Deputy Prime Minister Winston Peters further ensured those issues would remain in the background, when he put in jeopardy Labour’s pledge to increase New Zealand’s refugee quota to 1500, saying the coalition government “never made a commitment to double the refugee quota". The Government had previously committed $13.8 million for two new accomodation blocks at the Mangere Refugee Resettlement Centre in anticipation of the raised quota. Ardern told Newshub that Immigration Minister Iain Lees-Galloway had "expressed a personal commitment to increasing the refugee quota, and that's something that was a Labour policy—but we're in a coalition government."
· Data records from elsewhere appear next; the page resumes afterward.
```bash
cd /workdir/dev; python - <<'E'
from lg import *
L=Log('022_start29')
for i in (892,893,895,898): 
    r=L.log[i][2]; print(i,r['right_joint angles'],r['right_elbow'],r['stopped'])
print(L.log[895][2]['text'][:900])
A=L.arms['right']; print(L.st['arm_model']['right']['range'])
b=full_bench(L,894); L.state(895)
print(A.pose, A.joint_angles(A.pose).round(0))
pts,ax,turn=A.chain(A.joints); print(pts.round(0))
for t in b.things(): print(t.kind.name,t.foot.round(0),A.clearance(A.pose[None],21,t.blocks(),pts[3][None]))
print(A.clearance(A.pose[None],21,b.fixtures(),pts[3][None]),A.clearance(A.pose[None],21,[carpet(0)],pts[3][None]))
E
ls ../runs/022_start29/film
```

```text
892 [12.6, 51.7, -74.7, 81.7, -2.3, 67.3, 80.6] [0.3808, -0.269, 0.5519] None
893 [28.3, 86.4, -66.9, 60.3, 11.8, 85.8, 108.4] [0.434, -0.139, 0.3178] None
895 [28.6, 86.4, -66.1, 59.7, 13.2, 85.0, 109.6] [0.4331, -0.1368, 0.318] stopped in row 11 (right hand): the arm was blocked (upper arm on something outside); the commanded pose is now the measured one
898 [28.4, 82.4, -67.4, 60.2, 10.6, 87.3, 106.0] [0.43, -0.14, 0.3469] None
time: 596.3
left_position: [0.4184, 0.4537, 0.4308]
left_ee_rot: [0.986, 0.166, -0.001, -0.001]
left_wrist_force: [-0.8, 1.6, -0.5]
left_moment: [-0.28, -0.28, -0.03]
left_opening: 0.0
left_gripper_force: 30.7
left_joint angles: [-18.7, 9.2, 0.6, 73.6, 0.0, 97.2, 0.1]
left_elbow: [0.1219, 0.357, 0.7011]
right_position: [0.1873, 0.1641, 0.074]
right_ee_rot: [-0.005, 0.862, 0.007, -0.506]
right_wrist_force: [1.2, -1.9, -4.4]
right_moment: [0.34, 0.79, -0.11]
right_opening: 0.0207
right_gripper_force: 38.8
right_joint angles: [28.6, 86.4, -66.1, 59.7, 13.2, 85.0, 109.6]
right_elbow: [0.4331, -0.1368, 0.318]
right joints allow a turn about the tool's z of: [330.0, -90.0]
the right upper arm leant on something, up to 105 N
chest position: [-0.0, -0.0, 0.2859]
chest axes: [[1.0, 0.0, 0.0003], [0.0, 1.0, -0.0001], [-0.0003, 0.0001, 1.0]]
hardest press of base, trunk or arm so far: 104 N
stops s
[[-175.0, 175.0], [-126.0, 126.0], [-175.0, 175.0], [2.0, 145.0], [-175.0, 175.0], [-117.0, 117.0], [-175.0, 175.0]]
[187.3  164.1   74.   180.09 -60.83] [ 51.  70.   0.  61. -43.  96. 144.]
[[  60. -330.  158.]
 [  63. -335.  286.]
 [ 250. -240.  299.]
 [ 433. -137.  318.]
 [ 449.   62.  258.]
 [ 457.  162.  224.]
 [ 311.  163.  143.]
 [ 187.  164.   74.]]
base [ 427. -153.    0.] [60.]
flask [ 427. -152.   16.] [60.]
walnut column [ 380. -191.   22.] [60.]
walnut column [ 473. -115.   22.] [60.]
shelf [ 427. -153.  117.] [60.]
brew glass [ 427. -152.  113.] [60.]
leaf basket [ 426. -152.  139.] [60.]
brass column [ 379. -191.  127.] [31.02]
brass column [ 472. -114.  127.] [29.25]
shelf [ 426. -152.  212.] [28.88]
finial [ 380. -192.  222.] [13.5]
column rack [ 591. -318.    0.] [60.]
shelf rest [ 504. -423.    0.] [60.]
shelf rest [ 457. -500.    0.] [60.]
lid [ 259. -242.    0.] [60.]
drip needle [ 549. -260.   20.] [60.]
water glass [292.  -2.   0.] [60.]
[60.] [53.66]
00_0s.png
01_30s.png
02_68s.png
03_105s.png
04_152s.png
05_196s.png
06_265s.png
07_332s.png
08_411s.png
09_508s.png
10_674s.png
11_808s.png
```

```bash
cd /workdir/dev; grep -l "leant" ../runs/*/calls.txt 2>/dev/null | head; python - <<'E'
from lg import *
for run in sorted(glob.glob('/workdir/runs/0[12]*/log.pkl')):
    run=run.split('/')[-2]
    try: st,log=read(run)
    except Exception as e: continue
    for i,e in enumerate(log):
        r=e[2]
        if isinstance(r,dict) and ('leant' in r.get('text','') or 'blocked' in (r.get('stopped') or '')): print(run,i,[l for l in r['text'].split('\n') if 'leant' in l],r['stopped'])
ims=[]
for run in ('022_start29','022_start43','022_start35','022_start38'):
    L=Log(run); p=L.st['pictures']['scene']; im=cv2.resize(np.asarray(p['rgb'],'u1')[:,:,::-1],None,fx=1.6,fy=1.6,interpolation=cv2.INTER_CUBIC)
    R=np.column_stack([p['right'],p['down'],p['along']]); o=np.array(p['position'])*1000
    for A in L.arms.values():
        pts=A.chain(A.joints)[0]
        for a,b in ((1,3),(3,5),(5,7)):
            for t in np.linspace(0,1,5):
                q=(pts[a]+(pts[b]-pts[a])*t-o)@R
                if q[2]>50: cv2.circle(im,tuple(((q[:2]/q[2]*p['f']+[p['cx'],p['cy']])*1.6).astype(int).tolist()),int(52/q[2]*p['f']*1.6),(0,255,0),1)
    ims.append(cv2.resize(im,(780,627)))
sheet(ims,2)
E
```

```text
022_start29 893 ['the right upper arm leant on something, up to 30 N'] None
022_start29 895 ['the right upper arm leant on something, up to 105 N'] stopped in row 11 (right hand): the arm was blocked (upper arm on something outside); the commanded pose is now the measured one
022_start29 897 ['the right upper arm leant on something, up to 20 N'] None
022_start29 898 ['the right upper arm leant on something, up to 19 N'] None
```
The resulting coverage has focused on how “the Prime Minister appears to have caved to Winston Peters” and is “throwing her immigration minister Iain Lees-Galloway under the bus”.

Ardern's decision to fly solo to Nauru so she could spend more time with her baby also sucked up media attention. Ardern, who arrived on Nauru yesterday, was treated to a song by Nauru President Baron Waqa, penned especially for her and her 11-week-old daughter.